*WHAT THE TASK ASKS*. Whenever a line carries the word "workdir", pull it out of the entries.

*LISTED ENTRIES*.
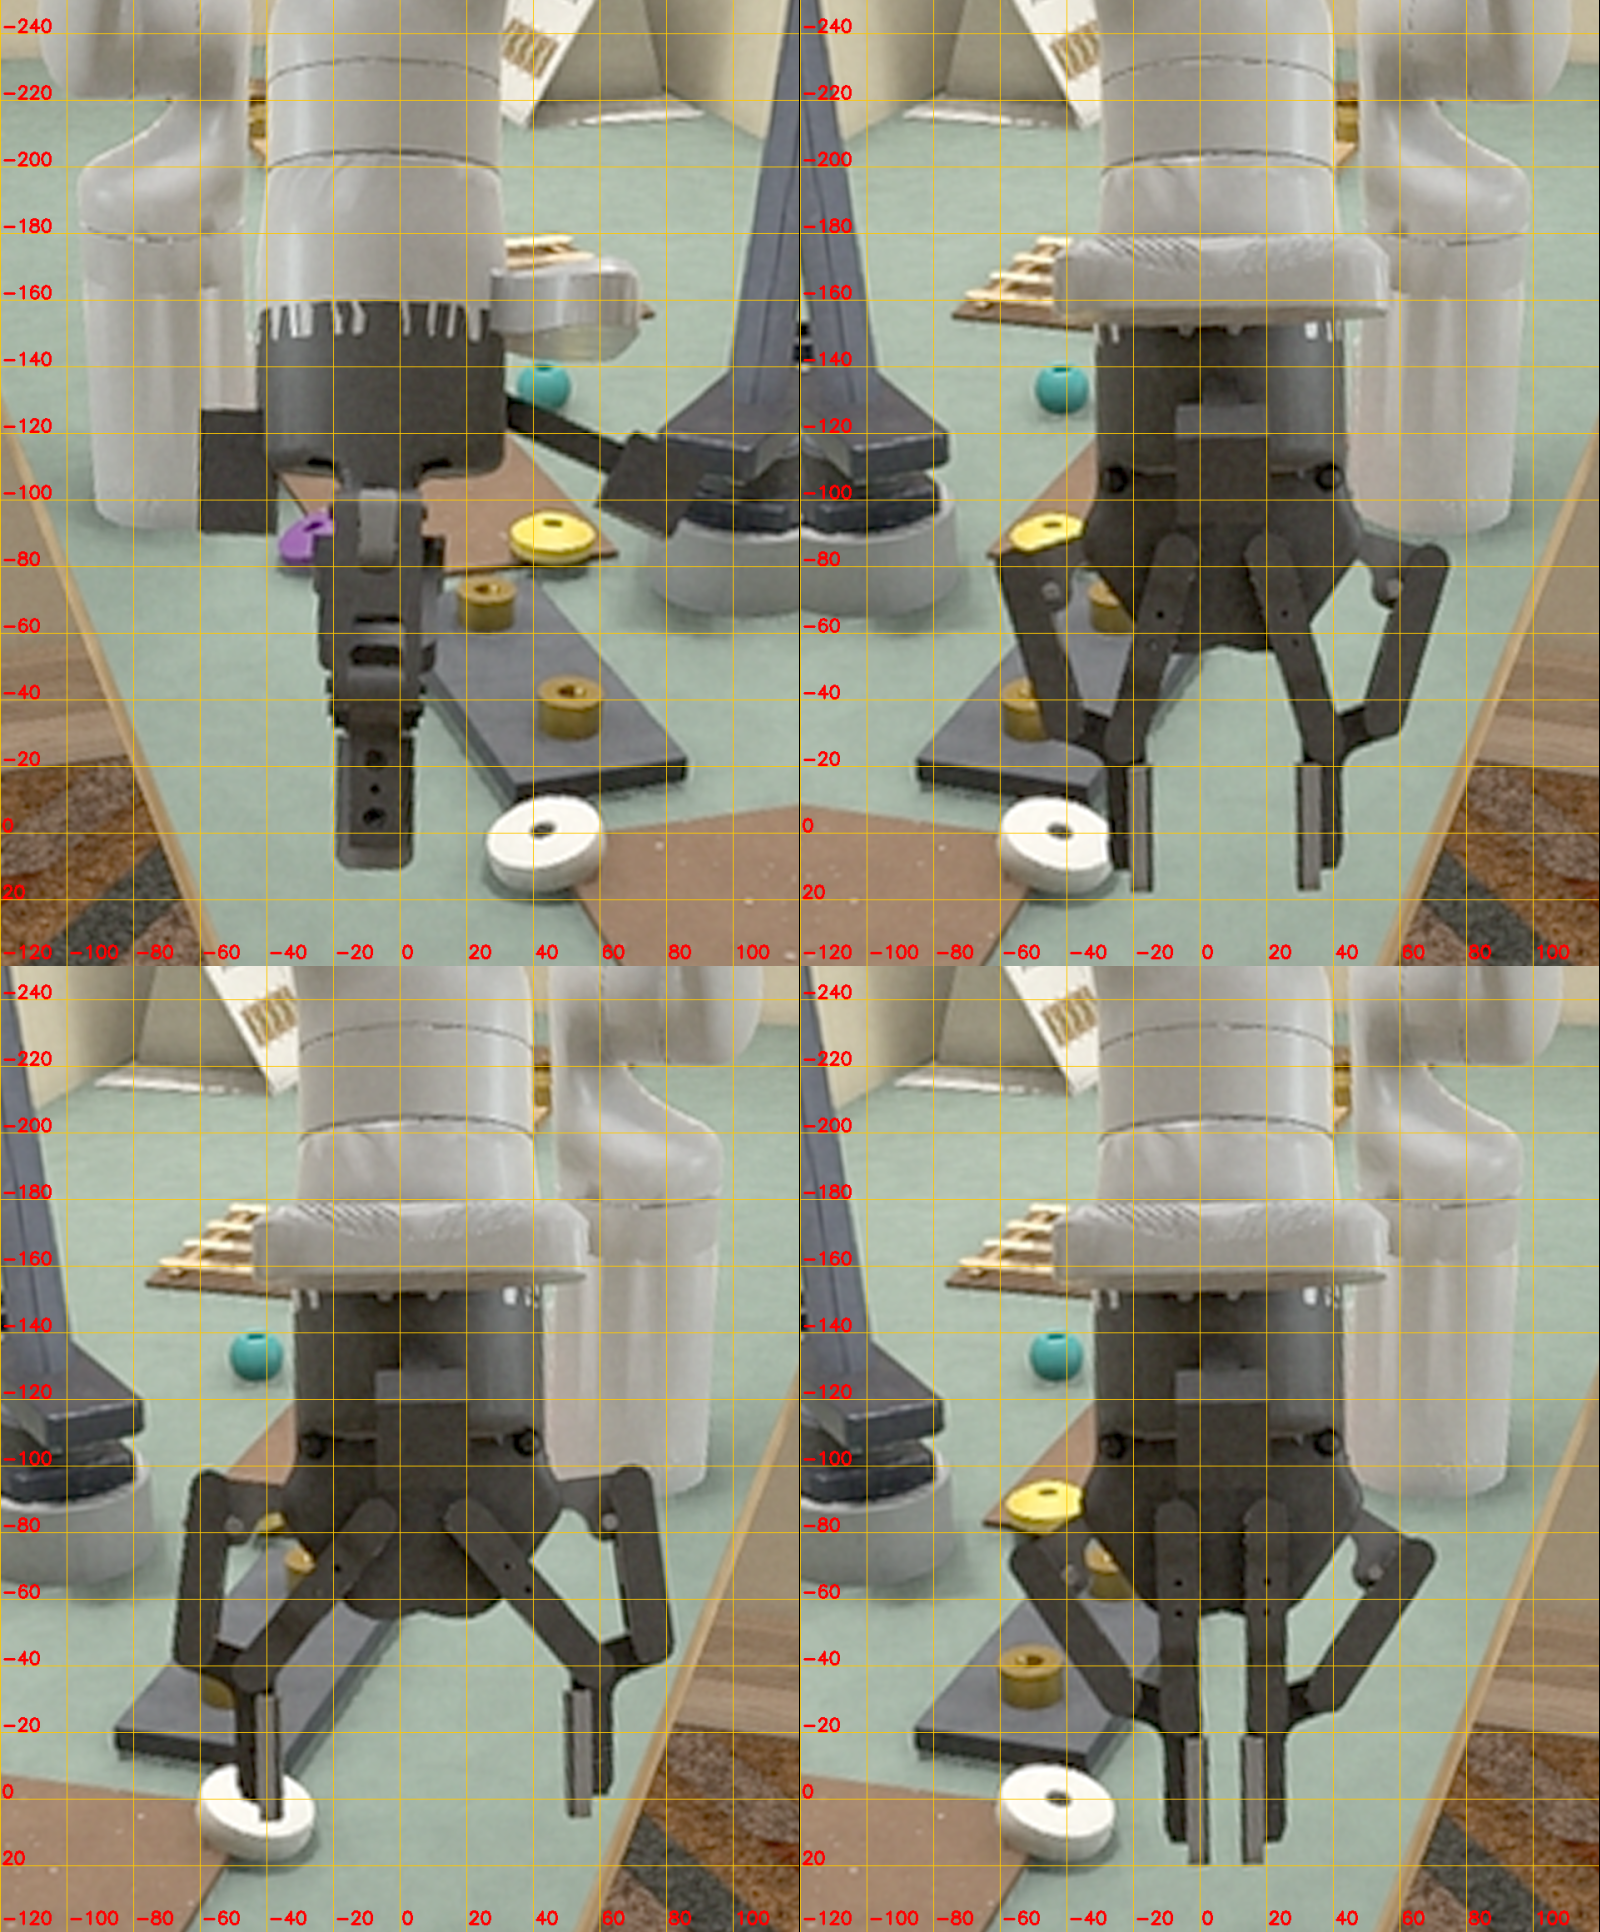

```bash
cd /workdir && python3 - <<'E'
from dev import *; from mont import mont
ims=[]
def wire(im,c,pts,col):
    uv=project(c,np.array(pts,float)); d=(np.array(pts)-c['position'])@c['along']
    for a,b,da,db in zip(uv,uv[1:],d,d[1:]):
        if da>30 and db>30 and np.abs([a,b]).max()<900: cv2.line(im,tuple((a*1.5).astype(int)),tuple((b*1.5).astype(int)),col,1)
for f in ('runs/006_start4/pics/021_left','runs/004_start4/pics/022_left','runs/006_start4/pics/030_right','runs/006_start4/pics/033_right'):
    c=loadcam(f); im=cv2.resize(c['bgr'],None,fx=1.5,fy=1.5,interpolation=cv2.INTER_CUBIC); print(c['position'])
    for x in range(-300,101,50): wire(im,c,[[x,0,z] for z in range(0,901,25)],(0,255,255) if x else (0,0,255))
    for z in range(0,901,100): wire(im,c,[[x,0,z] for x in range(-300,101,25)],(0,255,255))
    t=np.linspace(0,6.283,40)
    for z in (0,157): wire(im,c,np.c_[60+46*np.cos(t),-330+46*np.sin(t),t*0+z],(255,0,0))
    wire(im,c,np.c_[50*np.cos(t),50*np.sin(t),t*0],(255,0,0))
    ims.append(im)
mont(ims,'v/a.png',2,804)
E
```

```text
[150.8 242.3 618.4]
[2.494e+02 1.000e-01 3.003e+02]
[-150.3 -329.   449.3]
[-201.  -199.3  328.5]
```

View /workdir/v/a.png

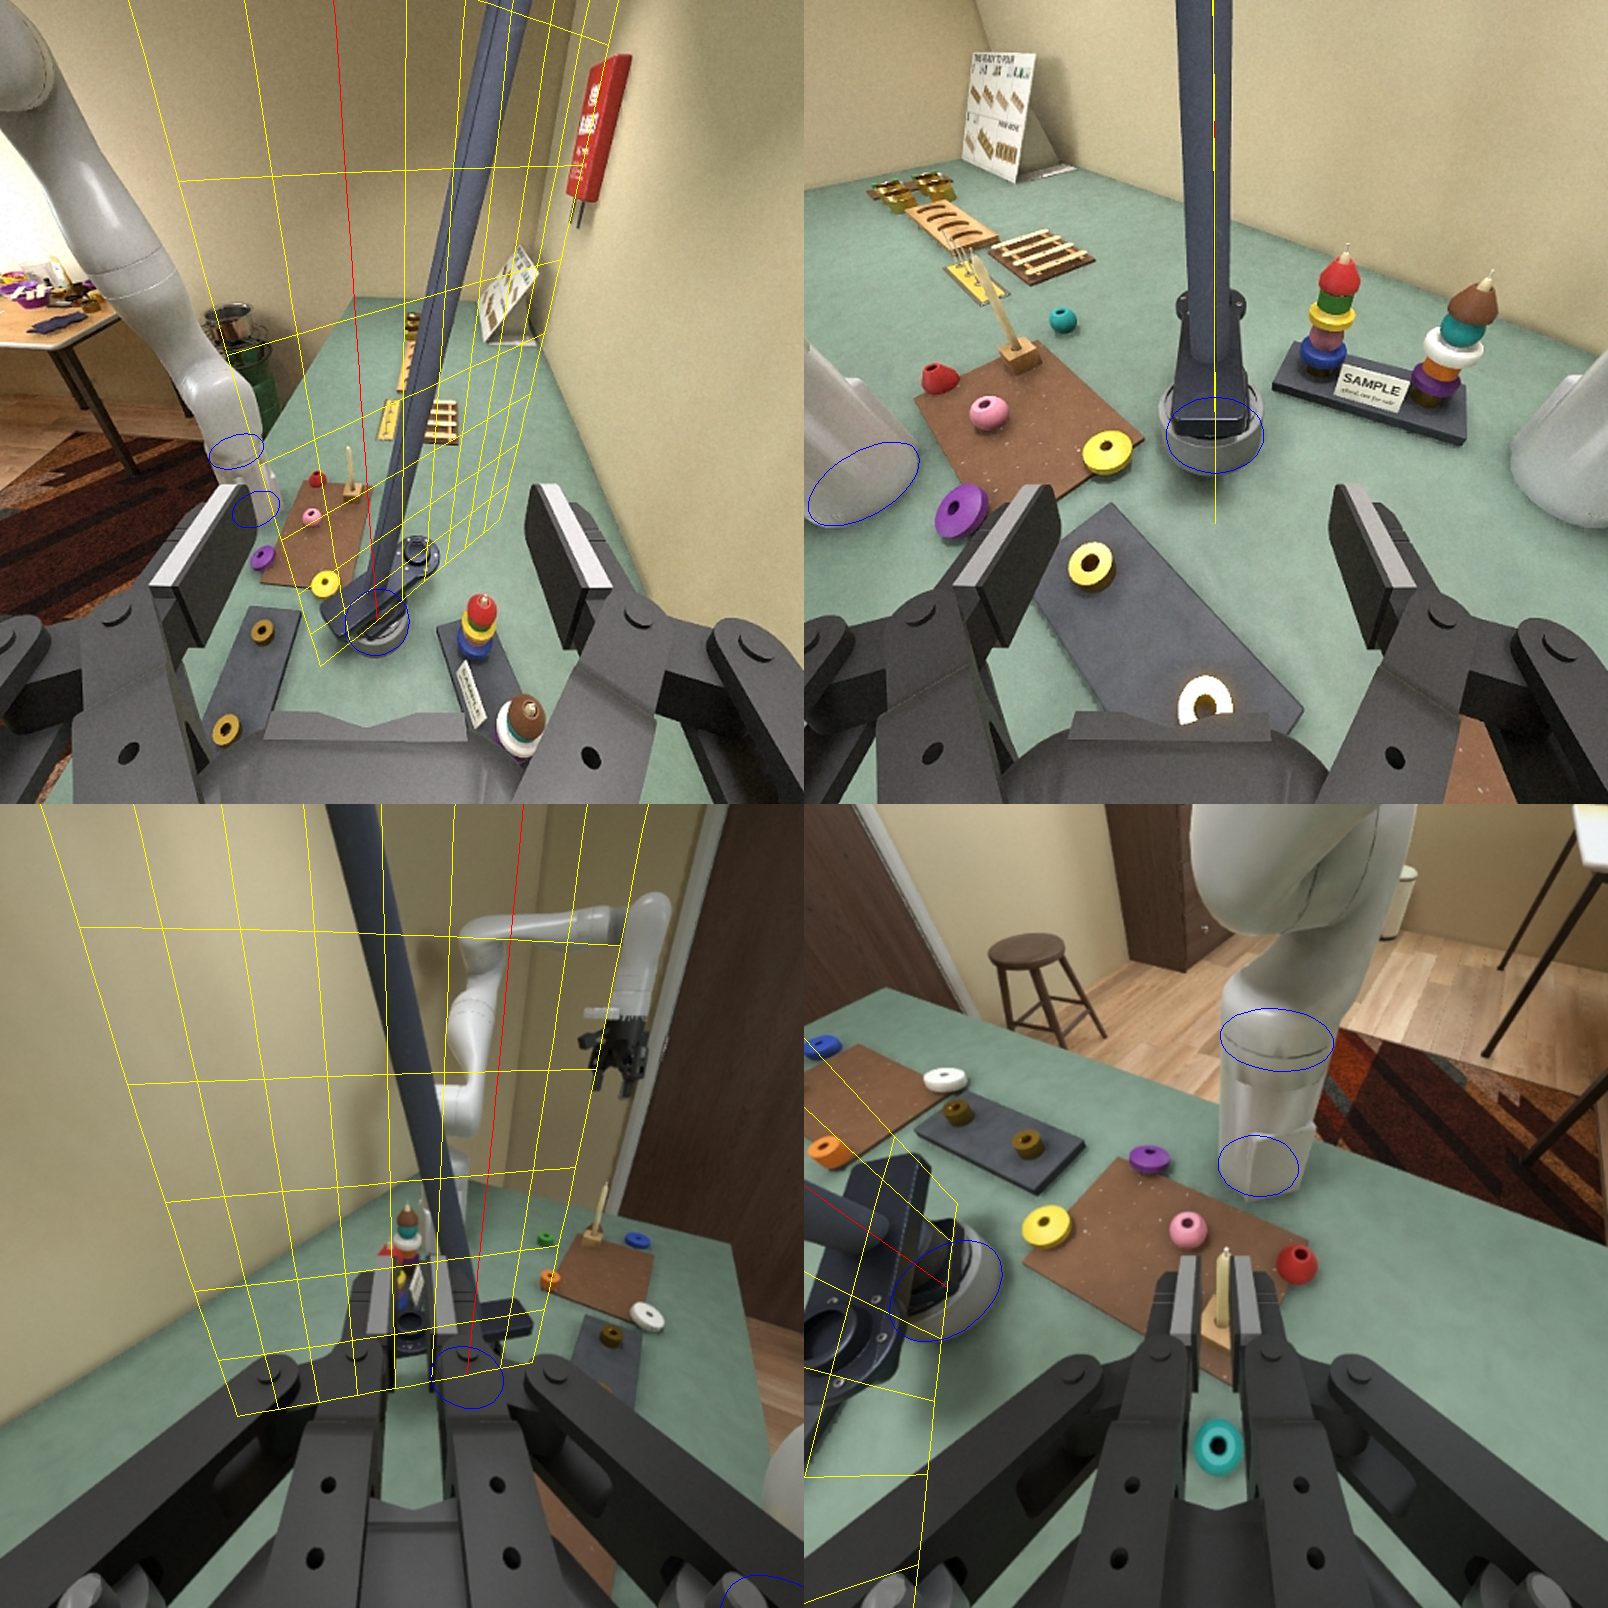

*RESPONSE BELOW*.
cd /workdir && python3 - <<'E'
View /workdir/v/a.png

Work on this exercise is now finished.